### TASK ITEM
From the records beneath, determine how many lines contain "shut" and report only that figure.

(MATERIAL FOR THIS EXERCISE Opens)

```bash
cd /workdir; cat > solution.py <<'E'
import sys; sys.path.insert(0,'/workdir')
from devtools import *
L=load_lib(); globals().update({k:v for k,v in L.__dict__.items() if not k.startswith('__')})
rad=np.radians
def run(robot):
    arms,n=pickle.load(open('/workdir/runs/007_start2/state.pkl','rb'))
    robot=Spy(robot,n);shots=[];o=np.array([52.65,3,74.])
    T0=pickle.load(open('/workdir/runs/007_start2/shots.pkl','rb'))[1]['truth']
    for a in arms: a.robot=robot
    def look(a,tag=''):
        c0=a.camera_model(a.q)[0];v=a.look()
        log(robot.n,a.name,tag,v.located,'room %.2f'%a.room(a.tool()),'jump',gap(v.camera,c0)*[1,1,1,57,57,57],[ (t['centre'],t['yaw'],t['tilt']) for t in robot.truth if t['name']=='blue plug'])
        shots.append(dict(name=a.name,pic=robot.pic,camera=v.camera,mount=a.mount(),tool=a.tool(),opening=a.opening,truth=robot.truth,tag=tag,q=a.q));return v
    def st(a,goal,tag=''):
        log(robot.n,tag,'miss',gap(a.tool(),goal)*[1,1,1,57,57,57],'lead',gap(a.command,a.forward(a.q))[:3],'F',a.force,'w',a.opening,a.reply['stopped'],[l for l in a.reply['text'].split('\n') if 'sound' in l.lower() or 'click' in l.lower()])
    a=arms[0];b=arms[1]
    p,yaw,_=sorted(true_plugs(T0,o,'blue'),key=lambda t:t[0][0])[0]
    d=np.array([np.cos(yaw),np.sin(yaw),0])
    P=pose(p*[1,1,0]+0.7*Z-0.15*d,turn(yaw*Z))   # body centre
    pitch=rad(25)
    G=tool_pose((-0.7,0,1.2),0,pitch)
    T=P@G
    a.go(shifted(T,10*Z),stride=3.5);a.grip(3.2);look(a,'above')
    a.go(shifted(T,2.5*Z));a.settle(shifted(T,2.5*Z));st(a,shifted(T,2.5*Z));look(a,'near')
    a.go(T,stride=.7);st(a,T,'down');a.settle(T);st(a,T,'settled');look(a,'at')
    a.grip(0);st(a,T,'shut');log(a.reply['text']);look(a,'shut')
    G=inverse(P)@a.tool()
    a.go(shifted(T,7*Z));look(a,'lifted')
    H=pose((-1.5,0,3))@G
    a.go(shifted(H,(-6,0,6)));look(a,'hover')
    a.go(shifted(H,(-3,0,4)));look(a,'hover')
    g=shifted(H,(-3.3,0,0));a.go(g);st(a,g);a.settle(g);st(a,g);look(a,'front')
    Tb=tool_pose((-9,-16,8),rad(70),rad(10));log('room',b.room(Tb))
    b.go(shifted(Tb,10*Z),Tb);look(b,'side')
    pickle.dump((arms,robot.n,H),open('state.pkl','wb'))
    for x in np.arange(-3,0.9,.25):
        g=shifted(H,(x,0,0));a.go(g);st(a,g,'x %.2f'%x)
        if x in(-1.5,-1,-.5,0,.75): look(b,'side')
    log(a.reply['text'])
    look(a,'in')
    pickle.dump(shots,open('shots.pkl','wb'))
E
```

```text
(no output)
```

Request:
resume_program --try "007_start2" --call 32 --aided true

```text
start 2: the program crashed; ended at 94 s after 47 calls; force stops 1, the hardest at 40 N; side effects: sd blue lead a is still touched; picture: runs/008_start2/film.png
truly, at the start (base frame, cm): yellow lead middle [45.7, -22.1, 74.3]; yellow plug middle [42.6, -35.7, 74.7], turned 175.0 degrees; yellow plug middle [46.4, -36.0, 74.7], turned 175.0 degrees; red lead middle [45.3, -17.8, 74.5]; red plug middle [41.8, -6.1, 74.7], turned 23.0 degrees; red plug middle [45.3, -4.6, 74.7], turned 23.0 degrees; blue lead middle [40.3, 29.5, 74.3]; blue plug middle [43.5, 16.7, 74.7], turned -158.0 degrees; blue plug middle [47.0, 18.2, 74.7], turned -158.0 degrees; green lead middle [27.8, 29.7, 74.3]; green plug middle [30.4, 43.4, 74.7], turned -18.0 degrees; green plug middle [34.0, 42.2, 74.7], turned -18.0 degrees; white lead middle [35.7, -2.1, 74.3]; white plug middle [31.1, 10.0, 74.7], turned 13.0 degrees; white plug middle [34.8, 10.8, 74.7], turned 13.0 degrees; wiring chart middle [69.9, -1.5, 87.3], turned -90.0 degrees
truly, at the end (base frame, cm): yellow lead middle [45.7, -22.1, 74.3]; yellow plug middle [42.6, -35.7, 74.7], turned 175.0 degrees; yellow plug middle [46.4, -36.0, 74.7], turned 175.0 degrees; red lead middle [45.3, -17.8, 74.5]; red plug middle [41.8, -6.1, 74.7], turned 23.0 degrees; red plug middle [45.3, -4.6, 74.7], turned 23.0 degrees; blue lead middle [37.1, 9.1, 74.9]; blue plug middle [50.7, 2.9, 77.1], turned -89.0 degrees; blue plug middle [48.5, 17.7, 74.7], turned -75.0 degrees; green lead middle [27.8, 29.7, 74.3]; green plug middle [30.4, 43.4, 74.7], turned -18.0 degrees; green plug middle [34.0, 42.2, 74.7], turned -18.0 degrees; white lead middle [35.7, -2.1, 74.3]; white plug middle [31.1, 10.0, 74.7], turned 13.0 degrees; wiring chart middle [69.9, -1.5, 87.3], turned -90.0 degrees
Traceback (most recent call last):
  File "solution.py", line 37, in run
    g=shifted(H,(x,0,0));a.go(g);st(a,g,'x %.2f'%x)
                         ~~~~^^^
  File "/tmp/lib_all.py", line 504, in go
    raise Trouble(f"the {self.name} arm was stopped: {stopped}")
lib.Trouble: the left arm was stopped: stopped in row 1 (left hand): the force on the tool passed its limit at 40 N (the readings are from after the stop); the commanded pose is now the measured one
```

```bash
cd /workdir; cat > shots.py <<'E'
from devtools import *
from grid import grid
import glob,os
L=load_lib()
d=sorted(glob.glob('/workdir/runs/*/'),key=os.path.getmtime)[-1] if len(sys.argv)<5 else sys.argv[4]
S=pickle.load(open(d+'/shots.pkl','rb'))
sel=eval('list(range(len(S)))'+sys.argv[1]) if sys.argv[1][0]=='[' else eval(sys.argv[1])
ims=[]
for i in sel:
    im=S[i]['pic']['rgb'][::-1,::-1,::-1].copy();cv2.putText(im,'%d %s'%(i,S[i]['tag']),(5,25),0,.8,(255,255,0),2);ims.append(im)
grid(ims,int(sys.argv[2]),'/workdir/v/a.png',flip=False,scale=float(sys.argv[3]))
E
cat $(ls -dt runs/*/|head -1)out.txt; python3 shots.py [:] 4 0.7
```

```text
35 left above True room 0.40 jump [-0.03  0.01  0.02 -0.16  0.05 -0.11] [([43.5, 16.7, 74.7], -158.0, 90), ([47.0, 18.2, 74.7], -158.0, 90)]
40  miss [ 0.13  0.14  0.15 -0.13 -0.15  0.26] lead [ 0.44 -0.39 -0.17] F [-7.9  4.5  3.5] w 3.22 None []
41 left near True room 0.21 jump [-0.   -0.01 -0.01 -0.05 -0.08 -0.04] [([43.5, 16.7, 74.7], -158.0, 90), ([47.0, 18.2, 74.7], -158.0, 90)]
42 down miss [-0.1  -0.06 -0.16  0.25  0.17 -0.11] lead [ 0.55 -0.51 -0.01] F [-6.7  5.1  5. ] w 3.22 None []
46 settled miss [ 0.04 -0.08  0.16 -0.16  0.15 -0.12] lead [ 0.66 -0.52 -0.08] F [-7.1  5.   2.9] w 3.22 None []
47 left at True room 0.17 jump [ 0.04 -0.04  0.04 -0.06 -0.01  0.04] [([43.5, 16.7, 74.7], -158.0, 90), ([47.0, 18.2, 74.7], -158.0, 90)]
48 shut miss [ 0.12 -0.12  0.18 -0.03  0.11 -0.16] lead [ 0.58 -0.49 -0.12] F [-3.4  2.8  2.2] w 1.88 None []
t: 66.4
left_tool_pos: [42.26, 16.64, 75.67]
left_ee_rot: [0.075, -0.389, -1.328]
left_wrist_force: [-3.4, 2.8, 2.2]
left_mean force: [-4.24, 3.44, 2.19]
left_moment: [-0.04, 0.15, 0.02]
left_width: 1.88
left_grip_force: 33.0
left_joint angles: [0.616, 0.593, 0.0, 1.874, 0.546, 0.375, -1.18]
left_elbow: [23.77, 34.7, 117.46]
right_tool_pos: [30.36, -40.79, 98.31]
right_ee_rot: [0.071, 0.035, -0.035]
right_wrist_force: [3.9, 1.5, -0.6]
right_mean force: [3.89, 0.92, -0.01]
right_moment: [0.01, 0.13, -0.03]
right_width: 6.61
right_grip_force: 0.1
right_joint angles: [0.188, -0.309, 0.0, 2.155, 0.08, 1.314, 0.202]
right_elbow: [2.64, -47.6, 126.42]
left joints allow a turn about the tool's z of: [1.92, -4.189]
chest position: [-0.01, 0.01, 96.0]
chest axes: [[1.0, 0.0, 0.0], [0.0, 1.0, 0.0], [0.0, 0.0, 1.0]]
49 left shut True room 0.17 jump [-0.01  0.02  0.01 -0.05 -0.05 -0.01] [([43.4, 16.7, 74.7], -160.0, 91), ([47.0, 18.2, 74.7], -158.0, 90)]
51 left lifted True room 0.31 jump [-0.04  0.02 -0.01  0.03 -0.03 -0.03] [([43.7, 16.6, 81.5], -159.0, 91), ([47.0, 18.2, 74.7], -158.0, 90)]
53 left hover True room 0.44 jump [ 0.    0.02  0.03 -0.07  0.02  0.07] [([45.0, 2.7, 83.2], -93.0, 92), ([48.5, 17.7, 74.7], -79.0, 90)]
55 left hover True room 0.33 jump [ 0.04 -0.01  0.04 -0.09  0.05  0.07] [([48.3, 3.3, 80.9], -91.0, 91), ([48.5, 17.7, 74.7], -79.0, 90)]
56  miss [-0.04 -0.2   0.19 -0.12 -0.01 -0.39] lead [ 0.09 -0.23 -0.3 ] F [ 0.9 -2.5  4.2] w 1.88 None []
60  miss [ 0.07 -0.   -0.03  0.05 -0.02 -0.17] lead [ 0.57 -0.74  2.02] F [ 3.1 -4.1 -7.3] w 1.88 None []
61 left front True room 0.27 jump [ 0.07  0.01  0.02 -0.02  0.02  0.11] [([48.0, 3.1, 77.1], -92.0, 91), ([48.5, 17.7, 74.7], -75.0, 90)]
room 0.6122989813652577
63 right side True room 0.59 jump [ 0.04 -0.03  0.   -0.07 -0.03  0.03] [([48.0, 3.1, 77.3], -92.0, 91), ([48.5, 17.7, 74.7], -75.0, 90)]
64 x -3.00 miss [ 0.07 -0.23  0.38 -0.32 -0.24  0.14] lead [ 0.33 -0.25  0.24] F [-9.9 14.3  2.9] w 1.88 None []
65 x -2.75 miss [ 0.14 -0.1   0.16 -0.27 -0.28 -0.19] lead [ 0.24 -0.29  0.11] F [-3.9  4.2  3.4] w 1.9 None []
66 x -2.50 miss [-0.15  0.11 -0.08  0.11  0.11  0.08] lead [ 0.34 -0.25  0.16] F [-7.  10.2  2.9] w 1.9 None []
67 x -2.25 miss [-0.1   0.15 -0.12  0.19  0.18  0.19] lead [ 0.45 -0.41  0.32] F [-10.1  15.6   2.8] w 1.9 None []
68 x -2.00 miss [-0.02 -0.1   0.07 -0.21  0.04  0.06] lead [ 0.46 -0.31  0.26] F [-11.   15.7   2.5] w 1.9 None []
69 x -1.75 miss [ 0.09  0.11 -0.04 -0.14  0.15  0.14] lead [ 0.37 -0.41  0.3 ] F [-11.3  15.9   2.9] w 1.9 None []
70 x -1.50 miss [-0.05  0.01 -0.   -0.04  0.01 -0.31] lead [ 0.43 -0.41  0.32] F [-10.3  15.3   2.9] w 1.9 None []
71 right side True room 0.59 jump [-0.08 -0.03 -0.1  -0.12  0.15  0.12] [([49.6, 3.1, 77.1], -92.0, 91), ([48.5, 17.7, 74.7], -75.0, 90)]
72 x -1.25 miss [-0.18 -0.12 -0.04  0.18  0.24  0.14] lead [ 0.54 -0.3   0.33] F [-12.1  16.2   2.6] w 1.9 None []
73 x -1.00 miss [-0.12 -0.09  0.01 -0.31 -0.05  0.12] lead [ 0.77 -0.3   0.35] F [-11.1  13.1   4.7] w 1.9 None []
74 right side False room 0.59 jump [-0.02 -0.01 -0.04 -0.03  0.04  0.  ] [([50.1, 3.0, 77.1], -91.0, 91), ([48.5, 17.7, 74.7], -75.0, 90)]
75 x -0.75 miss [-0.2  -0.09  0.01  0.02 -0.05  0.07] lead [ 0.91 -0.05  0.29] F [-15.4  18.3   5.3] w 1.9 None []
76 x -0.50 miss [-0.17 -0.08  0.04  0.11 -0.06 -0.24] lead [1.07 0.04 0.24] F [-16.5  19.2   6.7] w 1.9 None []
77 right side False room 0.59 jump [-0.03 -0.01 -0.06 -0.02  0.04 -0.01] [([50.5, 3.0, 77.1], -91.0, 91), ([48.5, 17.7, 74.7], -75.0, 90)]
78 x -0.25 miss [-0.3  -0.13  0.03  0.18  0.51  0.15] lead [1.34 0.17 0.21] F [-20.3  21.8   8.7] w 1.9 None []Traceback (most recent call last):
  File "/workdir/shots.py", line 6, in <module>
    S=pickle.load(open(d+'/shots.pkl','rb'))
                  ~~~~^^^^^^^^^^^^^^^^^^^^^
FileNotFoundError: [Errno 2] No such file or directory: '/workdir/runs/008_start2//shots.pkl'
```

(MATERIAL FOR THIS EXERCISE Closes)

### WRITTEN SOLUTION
3